While living abroad, if you take the proper steps to terminate tax domicile or residency in your previous home state (the rules vary from state to state), you no longer have to file a state income tax return and as a result eliminate your state taxes! California, Virginia and New Mexico are several of the states that make it very difficult to terminate your tax residency when moving abroad. Nevada, Washington, Texas and Florida have no state personal income taxes at all!
The state you left from will look at your intent to return to the state after your stay abroad, and various indices that may indicate you never planned on giving up your "tax domicile" such as if you still maintain a state drivers license; state voter registration; library card; bank accounts; real property; license plates for your car; or if you children still go to school in the state.
If a non-U.S. person living outside the U.S. gives me a gift is it taxable?
Gifts of cash and other non-U.S. intangible property from non-U.S. persons to anyone are not subject to U.S. taxation. However, if the amount exceeds USD $100,000 it must be reported.
A gift of tangible property such as a car, house, artwork, etc. are subject to tax if the property is in the U.S. at the time of the gift. To avoid the tax the donor should provide cash sufficient to buy the tangible property instead.
If I own an interest in a foreign entity or my U.S. company has a foreign subsidiary do I have to report that on my U.S. tax return?
There are different types of entities, e.g., partnership, corporation, and disregarded entity, each of which carries different reporting requirements depending on how much of the foreign entity you own.
A foreign disregarded entity owned directly by a U.S. person is always reported on the owners U.S. tax return and the net profit or loss is included on that return
A foreign partnership is generally reported in the first year of the U.S. person acquiring 10% or more and in subsequent years if there are certain reportable events or if the U.S. person controls the foreign partnership.

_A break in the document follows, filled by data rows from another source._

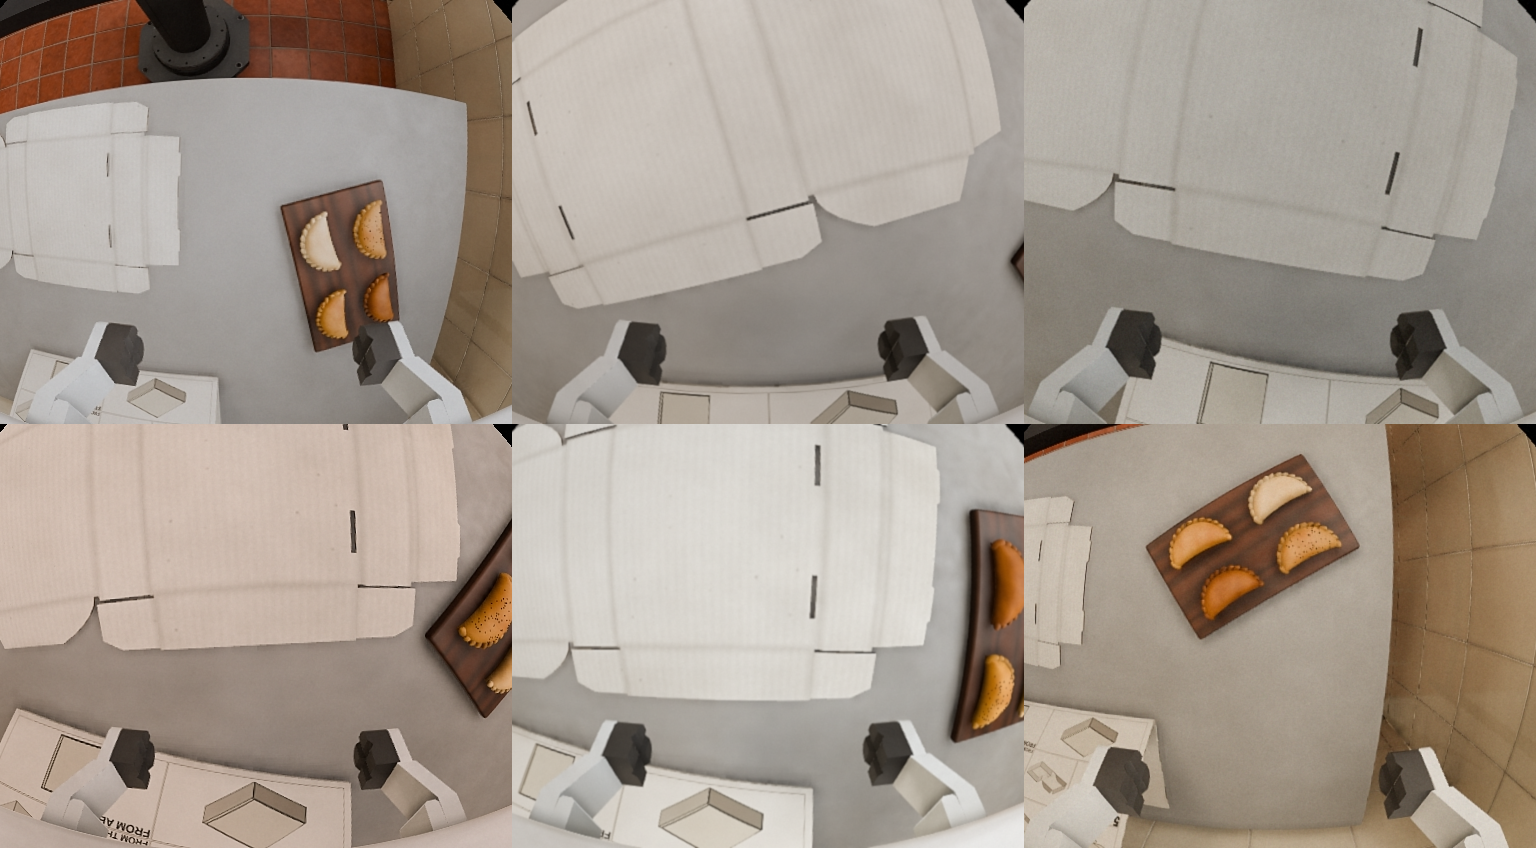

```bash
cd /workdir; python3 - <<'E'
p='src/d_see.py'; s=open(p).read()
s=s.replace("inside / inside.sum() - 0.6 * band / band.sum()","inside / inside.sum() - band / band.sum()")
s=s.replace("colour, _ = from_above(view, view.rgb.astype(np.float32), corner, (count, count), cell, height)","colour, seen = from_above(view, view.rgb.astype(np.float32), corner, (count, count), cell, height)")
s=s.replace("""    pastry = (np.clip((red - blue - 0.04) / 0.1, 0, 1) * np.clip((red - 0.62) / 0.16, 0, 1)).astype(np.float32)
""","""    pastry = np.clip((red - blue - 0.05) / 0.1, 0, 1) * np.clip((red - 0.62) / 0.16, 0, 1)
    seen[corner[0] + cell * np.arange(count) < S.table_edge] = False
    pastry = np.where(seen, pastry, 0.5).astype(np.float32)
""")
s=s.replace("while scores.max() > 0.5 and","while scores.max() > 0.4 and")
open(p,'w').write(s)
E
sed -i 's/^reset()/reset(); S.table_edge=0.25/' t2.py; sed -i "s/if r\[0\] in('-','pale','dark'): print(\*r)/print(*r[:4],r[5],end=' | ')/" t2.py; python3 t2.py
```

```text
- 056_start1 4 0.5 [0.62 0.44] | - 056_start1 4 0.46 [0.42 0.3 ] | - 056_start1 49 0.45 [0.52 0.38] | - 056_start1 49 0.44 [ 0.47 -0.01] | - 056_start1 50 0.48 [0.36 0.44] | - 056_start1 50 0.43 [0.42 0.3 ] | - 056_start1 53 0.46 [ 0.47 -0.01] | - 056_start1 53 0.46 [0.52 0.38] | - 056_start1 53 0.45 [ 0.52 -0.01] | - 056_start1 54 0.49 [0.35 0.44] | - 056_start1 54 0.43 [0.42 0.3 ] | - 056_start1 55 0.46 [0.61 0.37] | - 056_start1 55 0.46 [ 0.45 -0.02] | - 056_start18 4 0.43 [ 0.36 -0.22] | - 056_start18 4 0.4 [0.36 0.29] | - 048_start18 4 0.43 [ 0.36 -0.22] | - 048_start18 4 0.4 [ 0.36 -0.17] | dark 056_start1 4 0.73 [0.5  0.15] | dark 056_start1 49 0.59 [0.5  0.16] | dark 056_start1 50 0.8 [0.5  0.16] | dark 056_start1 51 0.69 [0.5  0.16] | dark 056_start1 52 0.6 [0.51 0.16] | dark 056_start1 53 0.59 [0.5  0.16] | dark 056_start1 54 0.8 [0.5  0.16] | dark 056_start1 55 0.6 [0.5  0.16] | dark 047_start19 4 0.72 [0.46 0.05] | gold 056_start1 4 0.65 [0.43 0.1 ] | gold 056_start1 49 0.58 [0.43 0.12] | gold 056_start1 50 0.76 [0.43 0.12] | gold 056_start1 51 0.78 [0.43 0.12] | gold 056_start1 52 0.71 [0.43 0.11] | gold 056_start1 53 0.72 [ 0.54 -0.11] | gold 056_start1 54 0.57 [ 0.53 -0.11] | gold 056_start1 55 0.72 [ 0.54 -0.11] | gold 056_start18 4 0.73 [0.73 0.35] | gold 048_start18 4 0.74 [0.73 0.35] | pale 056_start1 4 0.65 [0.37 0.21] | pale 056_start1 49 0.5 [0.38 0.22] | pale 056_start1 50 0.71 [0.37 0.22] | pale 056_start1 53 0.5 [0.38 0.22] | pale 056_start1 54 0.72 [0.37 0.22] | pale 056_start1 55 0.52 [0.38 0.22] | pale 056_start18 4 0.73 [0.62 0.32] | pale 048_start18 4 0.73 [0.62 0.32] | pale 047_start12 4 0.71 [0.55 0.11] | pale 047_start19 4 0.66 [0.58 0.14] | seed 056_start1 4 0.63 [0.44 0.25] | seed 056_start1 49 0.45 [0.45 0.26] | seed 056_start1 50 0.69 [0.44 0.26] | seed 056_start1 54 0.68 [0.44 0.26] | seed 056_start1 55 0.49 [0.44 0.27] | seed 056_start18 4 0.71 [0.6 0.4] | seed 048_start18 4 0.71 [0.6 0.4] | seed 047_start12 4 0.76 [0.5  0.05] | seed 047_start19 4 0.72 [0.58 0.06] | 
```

The U.S. partner’s share of the partnership net profit or loss is also includable their U.S. income tax return.
A foreign corporation generally reported in the first year of the U.S. person acquiring 10% or more and in subsequent years if there are certain reportable events or if the U.S. person controls the foreign corporation. The U.S. shareholder’s share of the corporation’s net profit or loss is generally no includable their U.S. income tax return until the foreign corporation makes a distribution of profit, which is generally reported as dividend income.
What are the penalties for failing to file or report foreign income or assets?
In most cases the penalties for failure to report income are the same as underreporting domestic income.
There are additional penalties for failure to file the information returns such as the foreign bank account report Form 114; foreign financial asset Form 8938; ownership of foreign corporations on Form 5471; or receipt of foreign gifts on Form 3520. The failure to file or filing incomplete forms are USD $10,000 per form per year.
Both the non-compliance penalties and the late/non-payment penalties can be abated for reasonable cause, however, the interest charged on late/non-payment of tax cannot.